Drama is a hell of a drug. Or, it helps us regulate the hellscape of drugs that make up our day-to-day personalities.
So, when people ask to have everything destroyed - when they flip a table and scream that they want everything blown up and no one cares or understands them - that’s a familiar scene from a movie I’ve watched too many times myself this lifetime.
It’s not usually this far, and usually I or one of the other volunteers can help people get through it behind the scenes.
But once someone starts publicly posting about how angry they are that we won’t just delete all their images, then that’s usually where we need to just do what they are asking us to do.
Even if it seems like the least helpful thing in the universe.

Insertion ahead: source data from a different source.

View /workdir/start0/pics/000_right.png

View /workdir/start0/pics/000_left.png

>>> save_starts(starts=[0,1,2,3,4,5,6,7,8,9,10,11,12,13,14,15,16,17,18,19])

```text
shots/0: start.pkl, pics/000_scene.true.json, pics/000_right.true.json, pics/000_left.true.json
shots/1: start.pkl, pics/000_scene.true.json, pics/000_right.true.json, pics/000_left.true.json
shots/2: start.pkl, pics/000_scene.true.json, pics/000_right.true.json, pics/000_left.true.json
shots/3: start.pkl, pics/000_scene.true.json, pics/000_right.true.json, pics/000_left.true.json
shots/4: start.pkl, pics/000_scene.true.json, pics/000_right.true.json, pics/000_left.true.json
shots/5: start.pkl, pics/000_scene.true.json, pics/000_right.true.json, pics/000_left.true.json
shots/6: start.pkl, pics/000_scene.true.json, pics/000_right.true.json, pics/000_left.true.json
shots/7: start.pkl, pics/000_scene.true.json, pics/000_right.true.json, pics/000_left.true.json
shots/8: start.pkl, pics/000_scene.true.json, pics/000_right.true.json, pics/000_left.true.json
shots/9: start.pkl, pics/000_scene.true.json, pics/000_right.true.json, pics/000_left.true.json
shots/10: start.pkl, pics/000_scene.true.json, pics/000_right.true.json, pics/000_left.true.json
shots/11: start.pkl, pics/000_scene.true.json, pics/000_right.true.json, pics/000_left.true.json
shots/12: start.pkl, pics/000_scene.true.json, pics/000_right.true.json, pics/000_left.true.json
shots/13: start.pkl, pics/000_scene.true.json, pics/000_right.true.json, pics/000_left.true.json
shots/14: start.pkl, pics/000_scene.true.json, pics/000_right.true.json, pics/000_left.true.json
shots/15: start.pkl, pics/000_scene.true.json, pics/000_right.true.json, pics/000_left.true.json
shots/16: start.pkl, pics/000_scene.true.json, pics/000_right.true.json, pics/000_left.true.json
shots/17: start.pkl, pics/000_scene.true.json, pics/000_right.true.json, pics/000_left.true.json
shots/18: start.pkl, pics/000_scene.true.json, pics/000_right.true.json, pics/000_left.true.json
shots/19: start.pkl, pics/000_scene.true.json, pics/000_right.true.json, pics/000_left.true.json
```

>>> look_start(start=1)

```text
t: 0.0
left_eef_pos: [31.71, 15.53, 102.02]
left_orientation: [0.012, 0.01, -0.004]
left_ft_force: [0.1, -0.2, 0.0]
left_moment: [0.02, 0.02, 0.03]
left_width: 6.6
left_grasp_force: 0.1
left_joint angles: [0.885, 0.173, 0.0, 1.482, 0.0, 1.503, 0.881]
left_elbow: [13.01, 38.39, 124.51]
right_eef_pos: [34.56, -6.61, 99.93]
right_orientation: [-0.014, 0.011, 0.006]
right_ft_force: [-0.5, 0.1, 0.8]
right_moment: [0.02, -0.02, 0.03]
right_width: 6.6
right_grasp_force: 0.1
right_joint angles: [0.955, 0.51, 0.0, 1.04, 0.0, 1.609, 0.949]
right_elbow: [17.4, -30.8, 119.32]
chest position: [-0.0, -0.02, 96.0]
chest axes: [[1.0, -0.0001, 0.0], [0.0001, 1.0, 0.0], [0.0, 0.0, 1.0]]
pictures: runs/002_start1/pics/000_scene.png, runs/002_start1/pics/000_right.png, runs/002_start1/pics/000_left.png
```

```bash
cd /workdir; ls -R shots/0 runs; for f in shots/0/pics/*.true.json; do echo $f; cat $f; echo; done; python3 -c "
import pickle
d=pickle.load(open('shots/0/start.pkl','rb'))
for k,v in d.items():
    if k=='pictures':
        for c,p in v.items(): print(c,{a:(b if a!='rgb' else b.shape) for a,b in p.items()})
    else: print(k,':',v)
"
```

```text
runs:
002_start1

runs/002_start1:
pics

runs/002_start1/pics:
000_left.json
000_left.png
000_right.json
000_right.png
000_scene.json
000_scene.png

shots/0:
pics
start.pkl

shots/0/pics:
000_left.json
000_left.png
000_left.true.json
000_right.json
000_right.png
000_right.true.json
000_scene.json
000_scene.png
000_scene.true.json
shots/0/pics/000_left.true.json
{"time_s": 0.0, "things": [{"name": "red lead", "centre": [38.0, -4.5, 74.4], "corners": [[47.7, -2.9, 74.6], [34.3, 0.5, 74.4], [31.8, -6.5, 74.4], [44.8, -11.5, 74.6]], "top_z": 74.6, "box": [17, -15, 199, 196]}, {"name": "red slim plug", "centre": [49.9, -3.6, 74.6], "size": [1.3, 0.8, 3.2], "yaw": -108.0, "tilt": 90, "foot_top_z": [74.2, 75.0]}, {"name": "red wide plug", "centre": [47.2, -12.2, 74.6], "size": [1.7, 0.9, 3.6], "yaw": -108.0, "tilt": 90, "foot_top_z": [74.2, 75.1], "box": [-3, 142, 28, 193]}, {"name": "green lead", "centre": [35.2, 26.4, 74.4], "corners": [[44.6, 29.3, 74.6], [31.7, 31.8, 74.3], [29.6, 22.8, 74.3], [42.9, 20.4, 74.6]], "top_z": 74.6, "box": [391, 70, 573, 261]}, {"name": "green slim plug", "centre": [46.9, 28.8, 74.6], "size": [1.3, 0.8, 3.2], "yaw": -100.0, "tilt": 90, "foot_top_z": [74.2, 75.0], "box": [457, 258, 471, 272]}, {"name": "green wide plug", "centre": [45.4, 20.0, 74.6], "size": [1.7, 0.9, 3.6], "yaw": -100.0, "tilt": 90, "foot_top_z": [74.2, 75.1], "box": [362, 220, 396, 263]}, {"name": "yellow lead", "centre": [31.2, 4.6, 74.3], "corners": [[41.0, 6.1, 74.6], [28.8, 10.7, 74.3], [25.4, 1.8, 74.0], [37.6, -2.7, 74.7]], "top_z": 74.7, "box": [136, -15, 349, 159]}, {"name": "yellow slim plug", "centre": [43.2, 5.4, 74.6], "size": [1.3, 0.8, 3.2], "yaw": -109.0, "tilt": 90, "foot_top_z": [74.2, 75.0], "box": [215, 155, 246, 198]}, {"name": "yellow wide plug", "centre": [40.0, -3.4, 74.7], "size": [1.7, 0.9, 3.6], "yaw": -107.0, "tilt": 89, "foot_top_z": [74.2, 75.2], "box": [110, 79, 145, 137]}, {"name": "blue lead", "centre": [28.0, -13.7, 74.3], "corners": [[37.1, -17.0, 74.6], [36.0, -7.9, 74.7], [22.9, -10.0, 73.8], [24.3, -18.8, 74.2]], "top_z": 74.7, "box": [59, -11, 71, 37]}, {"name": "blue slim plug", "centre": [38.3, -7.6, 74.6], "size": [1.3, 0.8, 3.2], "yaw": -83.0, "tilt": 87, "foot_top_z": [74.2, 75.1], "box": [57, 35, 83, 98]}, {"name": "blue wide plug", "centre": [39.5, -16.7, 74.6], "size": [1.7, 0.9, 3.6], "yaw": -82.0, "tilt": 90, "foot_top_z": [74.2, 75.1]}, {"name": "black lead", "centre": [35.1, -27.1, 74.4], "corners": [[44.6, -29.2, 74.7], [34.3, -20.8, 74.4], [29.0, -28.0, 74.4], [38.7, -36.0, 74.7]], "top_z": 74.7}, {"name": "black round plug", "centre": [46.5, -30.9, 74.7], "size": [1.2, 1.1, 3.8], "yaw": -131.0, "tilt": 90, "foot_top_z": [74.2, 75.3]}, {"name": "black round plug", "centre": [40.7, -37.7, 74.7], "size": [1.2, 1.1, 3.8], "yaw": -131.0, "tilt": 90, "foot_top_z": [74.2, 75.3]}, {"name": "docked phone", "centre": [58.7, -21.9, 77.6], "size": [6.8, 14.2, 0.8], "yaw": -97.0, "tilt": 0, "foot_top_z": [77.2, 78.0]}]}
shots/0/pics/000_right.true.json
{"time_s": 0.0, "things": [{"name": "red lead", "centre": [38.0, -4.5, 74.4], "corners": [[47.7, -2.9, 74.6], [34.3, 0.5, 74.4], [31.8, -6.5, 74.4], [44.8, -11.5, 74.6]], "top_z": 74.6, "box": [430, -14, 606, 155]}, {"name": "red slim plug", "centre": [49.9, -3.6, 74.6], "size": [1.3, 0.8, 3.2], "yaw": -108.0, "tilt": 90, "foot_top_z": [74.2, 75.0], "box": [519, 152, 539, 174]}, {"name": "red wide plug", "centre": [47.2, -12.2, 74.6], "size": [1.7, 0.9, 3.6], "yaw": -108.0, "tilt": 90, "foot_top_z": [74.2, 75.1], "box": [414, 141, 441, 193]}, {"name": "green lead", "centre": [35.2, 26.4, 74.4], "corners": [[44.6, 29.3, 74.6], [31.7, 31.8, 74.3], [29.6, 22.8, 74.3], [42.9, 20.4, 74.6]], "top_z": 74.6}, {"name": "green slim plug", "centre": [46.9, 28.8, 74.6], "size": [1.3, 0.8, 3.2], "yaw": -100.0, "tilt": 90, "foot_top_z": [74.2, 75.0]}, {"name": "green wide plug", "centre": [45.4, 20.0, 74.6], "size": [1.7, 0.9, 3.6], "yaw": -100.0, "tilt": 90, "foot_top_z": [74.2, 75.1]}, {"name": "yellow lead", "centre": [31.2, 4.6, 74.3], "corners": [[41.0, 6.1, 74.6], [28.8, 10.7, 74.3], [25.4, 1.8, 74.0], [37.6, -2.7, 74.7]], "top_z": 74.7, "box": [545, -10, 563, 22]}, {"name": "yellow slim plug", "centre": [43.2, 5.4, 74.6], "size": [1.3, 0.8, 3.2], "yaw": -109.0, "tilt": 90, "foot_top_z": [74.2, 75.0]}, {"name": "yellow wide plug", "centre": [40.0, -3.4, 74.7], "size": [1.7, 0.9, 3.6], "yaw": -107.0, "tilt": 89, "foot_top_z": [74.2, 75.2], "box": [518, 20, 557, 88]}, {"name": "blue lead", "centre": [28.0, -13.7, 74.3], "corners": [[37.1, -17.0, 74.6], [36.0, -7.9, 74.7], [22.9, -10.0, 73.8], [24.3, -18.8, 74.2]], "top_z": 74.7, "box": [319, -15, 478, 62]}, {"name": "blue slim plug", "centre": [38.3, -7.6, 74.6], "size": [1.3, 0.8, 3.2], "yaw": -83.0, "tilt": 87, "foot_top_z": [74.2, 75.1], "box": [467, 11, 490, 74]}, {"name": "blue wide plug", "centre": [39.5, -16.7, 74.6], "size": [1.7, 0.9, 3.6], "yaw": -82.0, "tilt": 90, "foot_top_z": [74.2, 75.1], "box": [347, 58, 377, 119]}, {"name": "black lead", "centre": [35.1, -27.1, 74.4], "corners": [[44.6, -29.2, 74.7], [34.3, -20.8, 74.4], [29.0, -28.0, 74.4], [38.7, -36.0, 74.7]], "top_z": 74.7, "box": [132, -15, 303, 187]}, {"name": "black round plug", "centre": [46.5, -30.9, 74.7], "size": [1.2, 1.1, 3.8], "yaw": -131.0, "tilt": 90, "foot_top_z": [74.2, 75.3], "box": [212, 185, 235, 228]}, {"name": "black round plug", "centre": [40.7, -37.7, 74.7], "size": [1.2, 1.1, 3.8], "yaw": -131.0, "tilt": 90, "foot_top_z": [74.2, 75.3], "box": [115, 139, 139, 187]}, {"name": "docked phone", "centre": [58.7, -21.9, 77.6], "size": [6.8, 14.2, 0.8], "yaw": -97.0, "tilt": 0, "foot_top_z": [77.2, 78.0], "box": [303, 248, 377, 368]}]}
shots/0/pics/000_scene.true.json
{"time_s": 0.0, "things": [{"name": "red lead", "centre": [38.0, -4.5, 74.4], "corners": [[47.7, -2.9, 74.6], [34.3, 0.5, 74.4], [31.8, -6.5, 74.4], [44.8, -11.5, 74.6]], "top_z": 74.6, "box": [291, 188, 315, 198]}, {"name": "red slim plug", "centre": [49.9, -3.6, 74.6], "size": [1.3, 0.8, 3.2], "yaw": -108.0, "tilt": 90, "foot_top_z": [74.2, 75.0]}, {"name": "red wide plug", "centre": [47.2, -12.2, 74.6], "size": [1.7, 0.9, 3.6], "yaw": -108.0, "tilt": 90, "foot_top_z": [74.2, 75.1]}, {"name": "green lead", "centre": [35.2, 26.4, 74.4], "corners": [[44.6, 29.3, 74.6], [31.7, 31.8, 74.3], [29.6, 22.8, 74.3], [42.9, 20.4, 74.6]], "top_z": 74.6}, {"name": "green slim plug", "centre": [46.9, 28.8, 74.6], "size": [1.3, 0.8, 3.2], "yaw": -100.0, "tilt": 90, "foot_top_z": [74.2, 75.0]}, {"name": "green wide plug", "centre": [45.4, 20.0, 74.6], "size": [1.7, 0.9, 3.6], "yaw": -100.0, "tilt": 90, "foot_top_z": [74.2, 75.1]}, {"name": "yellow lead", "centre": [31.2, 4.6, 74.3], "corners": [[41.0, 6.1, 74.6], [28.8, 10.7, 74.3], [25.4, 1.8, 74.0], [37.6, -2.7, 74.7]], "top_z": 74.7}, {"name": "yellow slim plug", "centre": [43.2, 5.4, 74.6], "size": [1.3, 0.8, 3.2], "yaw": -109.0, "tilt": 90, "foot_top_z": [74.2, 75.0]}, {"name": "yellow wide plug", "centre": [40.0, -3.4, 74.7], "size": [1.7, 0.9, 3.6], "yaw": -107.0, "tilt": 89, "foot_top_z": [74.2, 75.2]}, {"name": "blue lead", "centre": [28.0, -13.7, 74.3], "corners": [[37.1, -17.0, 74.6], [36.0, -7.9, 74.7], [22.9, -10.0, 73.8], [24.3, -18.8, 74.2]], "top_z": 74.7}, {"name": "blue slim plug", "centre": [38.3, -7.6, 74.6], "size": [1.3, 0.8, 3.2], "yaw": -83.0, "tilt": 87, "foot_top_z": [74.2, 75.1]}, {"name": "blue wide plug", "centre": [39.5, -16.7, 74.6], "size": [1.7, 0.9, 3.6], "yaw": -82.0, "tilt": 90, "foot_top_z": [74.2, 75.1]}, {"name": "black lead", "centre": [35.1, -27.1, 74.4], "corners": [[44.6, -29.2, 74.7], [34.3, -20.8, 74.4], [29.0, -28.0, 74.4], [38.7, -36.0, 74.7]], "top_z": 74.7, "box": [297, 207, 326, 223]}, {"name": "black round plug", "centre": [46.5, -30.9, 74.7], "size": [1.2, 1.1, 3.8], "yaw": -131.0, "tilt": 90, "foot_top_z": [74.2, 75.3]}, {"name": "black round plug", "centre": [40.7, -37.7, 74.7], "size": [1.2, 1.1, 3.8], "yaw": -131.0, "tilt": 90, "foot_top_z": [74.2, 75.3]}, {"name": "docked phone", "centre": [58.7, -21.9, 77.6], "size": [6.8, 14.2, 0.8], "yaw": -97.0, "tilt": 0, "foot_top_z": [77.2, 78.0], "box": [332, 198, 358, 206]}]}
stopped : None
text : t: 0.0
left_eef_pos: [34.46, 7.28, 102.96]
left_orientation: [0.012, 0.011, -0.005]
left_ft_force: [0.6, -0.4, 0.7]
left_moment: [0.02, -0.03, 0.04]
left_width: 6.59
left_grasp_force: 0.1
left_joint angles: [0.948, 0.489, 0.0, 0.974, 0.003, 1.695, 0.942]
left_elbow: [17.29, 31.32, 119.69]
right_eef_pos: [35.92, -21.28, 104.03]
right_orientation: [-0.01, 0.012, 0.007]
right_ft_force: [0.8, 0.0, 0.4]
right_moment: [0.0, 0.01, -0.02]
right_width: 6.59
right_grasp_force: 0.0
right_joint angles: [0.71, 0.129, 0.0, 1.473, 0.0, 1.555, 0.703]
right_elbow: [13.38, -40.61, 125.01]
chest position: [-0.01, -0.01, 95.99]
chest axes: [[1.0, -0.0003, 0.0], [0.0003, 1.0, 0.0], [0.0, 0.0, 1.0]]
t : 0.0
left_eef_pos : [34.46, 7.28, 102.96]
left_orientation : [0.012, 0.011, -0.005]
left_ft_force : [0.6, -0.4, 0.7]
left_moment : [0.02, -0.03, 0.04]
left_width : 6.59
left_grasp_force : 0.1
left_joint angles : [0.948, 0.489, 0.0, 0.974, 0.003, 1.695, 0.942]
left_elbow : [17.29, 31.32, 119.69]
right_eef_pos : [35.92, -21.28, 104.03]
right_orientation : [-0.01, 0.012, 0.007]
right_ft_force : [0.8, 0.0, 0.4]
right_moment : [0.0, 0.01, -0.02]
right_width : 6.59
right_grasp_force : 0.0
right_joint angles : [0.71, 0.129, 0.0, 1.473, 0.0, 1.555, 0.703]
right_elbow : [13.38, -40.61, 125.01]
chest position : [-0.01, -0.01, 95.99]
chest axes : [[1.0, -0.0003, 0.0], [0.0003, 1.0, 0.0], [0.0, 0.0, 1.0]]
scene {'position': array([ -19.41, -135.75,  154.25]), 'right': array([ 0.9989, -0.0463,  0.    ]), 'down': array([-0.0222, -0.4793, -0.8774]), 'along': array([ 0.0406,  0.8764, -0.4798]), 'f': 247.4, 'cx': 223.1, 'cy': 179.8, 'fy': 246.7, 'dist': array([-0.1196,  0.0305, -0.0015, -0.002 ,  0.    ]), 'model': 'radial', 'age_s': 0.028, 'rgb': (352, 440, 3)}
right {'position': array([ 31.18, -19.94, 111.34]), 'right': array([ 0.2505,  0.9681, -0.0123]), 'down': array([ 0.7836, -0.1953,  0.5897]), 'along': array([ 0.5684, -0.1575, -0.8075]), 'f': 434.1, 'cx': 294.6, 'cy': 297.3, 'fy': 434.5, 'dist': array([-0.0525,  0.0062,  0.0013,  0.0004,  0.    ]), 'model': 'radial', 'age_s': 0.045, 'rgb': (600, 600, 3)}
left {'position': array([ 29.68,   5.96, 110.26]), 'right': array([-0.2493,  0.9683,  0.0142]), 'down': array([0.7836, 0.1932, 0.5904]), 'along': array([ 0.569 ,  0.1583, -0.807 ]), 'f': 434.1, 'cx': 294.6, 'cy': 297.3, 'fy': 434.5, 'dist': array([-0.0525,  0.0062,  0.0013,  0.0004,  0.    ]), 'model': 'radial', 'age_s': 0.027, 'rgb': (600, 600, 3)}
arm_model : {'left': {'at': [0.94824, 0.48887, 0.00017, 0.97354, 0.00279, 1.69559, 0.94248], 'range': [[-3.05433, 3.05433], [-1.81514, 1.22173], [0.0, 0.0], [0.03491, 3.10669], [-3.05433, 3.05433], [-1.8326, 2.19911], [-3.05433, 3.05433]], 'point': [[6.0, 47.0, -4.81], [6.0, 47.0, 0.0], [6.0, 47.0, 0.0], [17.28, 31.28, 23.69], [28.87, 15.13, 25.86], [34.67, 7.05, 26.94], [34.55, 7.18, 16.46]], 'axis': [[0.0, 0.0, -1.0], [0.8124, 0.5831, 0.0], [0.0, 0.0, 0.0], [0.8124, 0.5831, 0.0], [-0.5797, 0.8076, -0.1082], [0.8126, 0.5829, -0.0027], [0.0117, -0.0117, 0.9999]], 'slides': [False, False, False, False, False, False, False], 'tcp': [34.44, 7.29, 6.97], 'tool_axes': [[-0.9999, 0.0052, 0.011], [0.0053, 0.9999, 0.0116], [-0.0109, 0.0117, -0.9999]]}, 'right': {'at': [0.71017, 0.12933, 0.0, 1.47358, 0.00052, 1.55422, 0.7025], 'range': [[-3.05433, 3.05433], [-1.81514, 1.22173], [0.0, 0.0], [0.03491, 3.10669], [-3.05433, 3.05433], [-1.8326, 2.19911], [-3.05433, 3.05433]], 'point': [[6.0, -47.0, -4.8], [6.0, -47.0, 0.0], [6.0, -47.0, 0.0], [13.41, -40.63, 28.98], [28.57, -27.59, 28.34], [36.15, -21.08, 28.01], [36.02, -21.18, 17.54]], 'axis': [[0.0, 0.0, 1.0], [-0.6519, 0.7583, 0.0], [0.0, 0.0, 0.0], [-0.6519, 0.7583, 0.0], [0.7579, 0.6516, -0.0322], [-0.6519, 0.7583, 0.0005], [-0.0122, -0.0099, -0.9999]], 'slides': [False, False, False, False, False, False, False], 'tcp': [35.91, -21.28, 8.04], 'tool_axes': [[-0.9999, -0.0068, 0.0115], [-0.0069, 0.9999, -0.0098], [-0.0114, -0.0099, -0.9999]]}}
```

For me, the scary part is that this usually means that people are cutting off their primary, or one of their primary, coping mechanisms.
It’s kind of like if someone is embarrassed that they masterbate every day. They think it’s naughty and they want to stop. But doing it is how they keep their neurotransmitters balanced. It helps them cope with stress and anxiety, and makes it possible for them to lead an otherwise completely normal life of getting up, going to work, paying their bills, not acting out around others. But they’re so embarrassed they stop masterbating. And then everything goes to hell for them because they stop doing the one thing that was keeping them on an even keel.
You can substitute smoking, or cutting yourself, or binging one show over and over, or over eating, or purging, or painting miniatures, or attending raves all night, or sky diving, or racing cars, or playing drums (sarcastic lmao) or any of the other crazy things that people do that helps them stay balanced but that they keep thinking; “Maybe I shouldn’t be doing this any more”.
If it helps them cope, then it helps them cope. And until they have a MORE EFFECTIVE coping mechanism, they should continue to use it.
If it’s something life threatening, something that is self-harming, you hope they’ll find a more effective coping mechanism really fast. But sometimes those most dangerous coping mechanisms are incredibly effective, and it takes a while to get something else ramped up to the point where it provides the same level of benefit.
So, for me, when people cut all ties with their friends, or their community, or their art, it feels like maybe they’re cutting off something that was helping them cope, and helping them “be ok”.
Like, when people are embarrassed (but massively helped) by drawing a particular character, or a specific fetish - if it helps them be ok, then for me it’s good.
And being ok with being ok because of something that embarrasses you can be hard.
So - yea … Being ok is hard sometimes. It can hurt worse than the thing you’re doing to hurt yourself.
But if you can do it - if you can just “be ok” - then that really is a pretty healthy place to be.
Sorry for the long rant, I might just be dumping at this point so I’m going to go back to getting my drawing studio fixed and working again.